Edukacja z okazji Dnia Kota
Tę społeczność pewnego przedszkola przy ulicy Morcinka w Łodzi znam w zasadzie kilka lat. O ile nie udajemy się tam na typową edukację, o tyle i tak gościmy często, biorąc udział w świętowaniu szczególne miłego dla nas święta jakim jest Światowy Dzień Kota.
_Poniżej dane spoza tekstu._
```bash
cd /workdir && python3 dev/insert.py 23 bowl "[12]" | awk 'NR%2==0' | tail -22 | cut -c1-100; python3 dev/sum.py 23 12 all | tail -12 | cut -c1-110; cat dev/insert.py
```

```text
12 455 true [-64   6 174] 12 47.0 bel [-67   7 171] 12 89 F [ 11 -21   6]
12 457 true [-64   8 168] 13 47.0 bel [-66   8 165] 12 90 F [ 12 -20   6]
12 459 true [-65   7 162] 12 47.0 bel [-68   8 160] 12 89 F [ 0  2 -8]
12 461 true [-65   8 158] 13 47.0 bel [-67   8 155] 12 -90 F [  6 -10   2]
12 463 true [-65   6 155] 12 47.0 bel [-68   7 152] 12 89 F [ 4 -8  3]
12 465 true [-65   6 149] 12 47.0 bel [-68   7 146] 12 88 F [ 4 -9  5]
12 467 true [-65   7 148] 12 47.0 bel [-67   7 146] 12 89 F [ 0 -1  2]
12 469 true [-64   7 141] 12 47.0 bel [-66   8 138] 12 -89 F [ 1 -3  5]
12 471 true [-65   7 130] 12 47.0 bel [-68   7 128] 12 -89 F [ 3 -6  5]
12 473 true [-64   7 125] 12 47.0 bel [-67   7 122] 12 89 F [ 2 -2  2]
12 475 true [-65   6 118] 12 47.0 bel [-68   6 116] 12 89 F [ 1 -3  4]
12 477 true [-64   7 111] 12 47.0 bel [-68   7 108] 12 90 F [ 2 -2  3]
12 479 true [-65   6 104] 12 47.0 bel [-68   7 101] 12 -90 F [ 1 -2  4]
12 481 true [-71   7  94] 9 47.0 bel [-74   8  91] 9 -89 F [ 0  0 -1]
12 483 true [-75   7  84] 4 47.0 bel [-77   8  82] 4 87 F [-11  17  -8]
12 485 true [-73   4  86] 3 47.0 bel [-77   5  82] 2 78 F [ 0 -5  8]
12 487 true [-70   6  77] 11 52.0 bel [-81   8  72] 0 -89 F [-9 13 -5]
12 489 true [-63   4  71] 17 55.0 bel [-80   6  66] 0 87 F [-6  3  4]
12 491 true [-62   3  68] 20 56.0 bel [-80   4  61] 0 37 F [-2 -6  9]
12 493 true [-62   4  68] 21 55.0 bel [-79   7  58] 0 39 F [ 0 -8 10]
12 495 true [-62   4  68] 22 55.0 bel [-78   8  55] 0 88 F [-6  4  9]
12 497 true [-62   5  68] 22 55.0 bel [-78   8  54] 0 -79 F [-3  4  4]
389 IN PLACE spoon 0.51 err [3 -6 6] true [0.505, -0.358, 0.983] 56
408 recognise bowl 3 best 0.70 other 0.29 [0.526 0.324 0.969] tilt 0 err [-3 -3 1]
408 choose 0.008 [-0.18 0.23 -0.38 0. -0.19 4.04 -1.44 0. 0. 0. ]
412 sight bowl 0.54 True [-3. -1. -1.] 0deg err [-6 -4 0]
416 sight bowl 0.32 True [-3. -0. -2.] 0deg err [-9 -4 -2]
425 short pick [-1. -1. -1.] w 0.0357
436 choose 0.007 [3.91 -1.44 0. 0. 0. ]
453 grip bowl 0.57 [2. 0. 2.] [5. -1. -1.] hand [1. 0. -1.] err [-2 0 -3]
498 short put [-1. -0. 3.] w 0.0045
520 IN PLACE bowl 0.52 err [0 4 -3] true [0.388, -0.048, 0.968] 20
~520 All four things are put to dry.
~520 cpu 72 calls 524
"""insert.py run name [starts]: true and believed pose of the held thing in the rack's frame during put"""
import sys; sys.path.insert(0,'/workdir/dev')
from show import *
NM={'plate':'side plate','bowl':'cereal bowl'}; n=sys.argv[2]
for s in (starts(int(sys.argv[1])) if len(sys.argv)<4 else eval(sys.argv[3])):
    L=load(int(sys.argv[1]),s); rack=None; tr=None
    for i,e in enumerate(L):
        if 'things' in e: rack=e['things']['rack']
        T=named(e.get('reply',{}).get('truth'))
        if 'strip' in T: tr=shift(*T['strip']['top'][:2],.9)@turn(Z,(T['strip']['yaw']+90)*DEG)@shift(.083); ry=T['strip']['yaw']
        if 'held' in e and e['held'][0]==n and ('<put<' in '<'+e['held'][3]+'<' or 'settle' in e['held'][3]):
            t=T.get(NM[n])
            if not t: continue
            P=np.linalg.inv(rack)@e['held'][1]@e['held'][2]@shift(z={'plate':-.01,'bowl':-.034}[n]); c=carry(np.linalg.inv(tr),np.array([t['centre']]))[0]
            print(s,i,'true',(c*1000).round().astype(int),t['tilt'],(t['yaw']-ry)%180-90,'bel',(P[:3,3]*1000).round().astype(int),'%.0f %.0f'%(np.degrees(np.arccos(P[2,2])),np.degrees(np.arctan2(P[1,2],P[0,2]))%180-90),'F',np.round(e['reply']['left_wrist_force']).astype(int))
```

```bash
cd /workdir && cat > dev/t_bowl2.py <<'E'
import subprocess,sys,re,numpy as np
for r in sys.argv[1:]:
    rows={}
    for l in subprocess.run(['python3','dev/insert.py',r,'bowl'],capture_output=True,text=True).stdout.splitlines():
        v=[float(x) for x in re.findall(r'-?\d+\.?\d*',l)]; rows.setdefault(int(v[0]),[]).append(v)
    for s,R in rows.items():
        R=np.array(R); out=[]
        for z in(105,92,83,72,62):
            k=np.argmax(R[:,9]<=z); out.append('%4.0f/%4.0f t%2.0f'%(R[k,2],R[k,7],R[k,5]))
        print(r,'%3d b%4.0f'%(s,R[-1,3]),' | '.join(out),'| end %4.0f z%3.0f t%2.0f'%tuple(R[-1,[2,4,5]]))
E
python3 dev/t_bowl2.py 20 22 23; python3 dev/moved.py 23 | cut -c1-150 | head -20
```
Tego dnia całe przedszkole celebruje piękną tradycję i wszyscy zarówno dzieciaczki jak i personel przychodzą ubrani w galowe tematyczne stroje, czyli obowiązkowo nawiązujące do kociego życia albo jego wyglądu.
Dla takich spotkań warto
Równolegle do typowych interwencji, przygotowywania kociaków do adopcji, finansowania operacji i zabezpieczania przed rozmnażaniem, jesteśmy szalenie aktywne w jeszcze jednej, dość istotnej przestrzeni, a mianowicie na szeroką skalę prowadzonej edukacji.
Edukacja jakby spod lady
Zasady spotkań edukacyjnych są od zawsze niezmienne, w zamian za odwiedziny prosimy o zorganizowanie zbiórki darów, czyli karmy i wszelkich akcesoriów, które związane są z opieką nad mruczkami.